Huawei Cloud Istio Community contribution
Huawei is a start-up member, platinum member and CNCF / Kubernetes TOC member of CNCF Foundation. The Kubernetes community contributed the first in China, the third in the world, and 3000 + PR in the world, and successively contributed important projects such as cluster federation, advanced scheduling strategy, IPVS load balancing, container storage snapshots and so on.
With the further production of the Istio project, the team is also actively involved in the community contribution of Istio. At present, the community contributes first in China and third in the world. 3 seats for Approver, 6 seats for Member and several seats for Contributor.
Health check of HTTP protocol is realized through Pilot agent forwarding: for mTLS enabled environment, traditional kubernetes http health check can not work, sidecar forwarding function is realized, and injector is injected automatically.
Istioctl debug function enhancement: in view of istioctl missing query ability of endpoint in sidecar, increase proxy-config endpoint, proxy-status endpoint commands, improve debug efficiency.
HTTPRetry API enhancement: added HTTPRetry configuration item RetryOn policy, which allows you to control sidecar retry.
Implementation of MCP configuration: Pilot supports mesh configuration and can interact with galley and other server clients that implement MCP protocol to obtain configuration. To decouple the back-end registry.
Pilot CPU exception problem resolution: 1.0.0-snapshot.0 pilot free status CPU utilization is more than 20%, reduced to less than 1%.

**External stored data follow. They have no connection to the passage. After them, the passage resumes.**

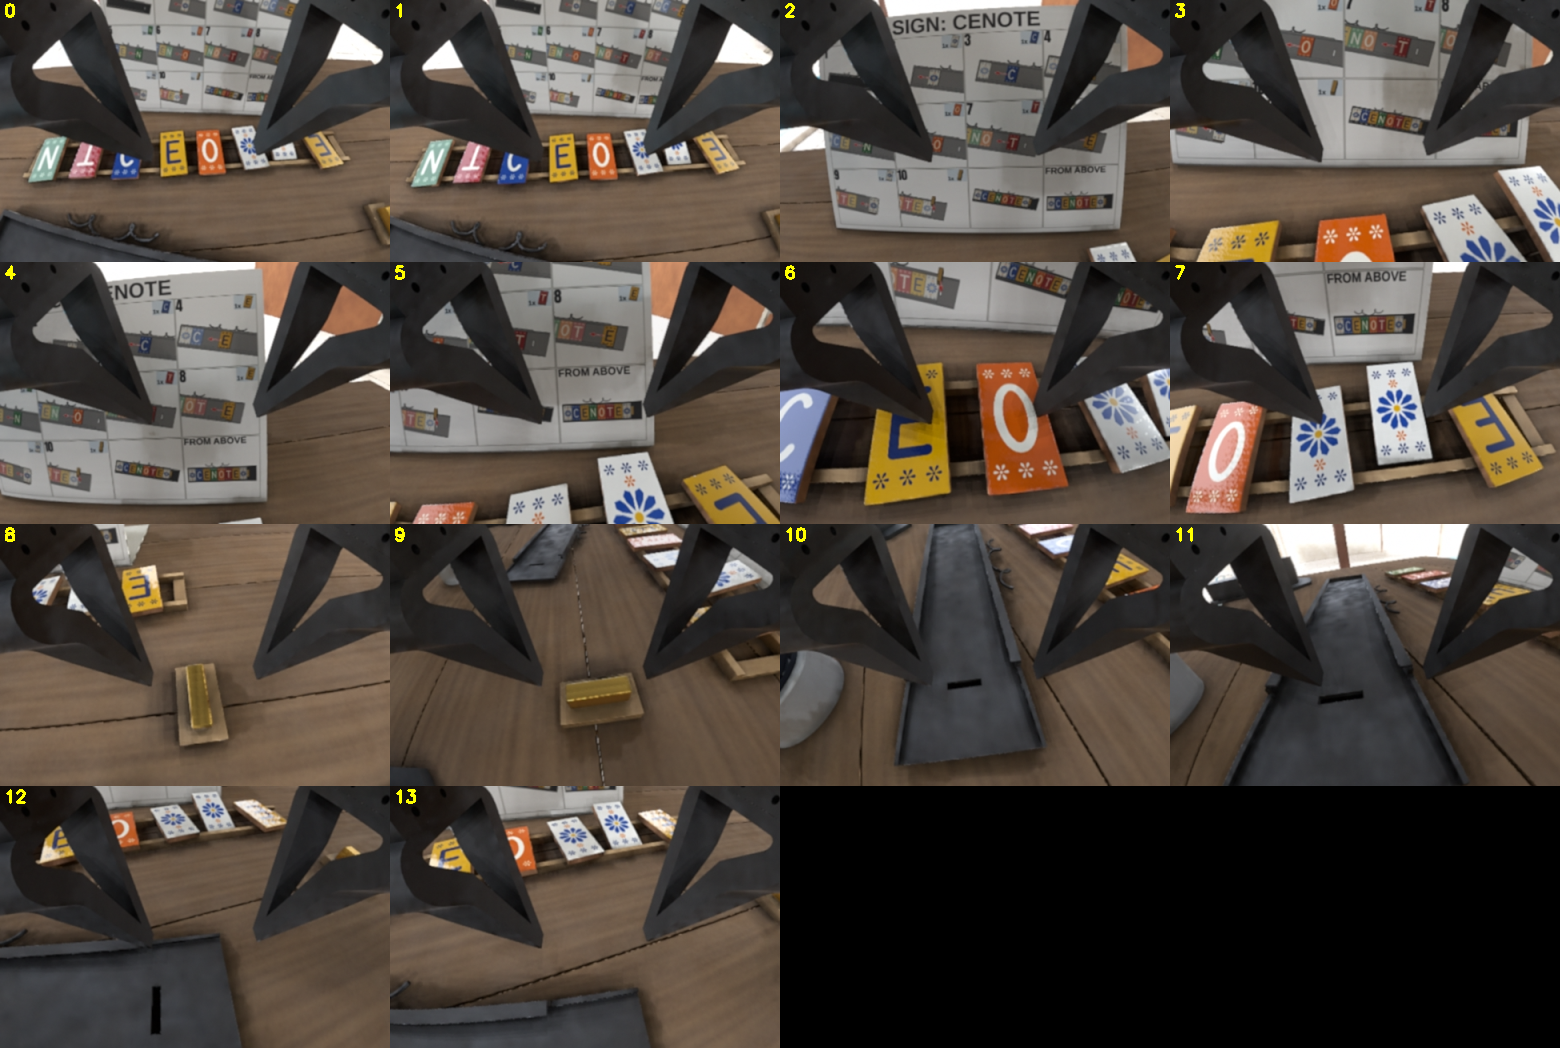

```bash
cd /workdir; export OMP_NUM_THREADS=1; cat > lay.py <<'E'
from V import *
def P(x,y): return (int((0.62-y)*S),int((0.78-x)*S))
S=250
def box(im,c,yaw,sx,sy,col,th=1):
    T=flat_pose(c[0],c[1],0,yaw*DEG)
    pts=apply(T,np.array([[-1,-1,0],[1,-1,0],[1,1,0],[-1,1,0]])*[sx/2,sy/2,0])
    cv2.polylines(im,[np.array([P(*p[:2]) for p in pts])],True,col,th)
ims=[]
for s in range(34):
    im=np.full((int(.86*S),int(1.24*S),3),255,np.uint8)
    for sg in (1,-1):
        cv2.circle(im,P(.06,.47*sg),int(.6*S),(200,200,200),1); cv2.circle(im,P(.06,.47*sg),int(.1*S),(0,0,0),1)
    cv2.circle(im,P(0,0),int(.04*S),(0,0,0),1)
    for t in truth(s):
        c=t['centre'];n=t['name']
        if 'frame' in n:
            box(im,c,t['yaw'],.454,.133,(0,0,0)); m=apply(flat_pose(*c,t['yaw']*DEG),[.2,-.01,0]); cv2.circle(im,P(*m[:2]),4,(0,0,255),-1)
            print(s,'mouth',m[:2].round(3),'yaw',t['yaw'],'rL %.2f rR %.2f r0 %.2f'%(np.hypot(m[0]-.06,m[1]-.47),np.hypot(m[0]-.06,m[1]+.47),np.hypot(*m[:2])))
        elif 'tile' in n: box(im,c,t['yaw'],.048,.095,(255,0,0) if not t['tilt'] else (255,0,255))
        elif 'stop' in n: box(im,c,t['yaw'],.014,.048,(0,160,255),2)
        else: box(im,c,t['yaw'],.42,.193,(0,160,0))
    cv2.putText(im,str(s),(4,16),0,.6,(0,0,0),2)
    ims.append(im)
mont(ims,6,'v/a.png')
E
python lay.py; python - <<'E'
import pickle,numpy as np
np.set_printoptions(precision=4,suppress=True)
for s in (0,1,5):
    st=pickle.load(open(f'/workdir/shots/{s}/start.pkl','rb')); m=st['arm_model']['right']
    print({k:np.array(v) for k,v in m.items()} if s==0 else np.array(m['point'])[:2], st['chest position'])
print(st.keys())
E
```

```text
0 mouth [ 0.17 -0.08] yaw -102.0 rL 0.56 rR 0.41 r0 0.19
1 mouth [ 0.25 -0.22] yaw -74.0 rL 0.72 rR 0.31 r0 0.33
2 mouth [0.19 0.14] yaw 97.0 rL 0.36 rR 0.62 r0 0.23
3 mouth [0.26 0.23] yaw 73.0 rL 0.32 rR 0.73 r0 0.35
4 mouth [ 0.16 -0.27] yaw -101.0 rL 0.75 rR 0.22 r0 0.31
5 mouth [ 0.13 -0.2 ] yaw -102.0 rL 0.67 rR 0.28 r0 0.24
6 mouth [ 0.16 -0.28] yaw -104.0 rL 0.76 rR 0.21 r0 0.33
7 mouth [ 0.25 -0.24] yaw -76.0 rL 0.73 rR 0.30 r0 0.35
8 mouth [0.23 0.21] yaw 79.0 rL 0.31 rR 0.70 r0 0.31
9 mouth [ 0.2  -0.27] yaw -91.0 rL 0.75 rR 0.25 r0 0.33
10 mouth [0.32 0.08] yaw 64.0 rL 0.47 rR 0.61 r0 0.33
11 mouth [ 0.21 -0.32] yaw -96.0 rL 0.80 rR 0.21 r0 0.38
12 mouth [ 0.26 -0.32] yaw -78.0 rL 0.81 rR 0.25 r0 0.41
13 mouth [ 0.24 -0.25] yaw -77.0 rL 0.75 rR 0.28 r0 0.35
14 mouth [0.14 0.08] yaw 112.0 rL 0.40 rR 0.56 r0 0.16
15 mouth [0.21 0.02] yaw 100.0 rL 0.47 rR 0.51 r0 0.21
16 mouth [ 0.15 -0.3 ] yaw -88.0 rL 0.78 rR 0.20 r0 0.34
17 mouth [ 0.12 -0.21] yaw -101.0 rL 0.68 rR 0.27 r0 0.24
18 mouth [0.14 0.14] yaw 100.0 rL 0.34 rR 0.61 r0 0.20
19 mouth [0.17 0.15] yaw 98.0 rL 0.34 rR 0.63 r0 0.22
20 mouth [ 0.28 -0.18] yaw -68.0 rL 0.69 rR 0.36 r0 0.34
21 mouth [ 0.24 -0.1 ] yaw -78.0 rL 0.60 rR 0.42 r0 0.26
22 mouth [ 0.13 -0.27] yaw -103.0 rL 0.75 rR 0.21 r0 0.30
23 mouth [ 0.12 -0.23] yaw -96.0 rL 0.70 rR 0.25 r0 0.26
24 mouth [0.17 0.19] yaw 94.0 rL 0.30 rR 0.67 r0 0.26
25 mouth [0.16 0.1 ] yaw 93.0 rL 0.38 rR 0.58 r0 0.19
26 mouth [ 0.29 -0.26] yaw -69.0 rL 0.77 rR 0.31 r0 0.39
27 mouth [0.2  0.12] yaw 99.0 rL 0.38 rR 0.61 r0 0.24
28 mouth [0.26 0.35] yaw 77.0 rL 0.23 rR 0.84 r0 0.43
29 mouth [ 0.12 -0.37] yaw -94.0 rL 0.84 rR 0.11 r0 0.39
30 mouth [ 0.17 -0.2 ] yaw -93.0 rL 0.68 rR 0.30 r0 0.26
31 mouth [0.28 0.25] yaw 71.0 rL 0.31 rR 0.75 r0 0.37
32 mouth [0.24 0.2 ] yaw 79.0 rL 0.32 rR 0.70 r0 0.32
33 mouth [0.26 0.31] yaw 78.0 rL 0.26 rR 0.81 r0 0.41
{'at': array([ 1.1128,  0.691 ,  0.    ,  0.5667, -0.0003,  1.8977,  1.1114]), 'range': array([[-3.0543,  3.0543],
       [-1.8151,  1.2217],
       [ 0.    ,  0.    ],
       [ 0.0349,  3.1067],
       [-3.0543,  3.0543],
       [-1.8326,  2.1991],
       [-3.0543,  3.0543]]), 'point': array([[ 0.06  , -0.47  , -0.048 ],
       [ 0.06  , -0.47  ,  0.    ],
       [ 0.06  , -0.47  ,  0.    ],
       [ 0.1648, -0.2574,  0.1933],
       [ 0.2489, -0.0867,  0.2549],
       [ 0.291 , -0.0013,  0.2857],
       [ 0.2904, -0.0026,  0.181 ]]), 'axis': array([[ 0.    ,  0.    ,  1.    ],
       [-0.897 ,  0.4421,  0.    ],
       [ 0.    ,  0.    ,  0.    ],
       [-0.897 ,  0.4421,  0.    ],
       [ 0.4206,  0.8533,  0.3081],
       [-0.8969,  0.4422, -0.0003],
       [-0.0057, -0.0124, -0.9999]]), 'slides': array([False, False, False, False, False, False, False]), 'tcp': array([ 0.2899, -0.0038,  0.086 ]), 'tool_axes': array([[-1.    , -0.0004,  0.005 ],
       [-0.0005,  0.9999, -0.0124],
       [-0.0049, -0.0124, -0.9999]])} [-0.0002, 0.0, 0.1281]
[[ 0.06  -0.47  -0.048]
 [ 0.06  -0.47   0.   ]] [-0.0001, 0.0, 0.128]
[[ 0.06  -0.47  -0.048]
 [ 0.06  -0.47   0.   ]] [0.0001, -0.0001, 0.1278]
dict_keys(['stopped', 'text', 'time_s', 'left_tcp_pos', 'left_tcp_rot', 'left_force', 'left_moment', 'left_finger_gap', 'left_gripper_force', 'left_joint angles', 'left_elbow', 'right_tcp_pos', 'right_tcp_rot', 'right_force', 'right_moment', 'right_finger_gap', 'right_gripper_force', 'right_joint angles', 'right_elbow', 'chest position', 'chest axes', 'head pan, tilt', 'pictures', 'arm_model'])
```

Optimization of Pilot service data delivery: cache service to avoid repeated conversion each time push.
Query optimization of Pilot service instance: query endpoints according to label selector (covering more than 95% of scenarios) to avoid traversing the endpoints of all namespace.
Performance optimization of Pilot data Push: update the original serial sequential push configuration to parallel push to reduce the sending delay of the configuration.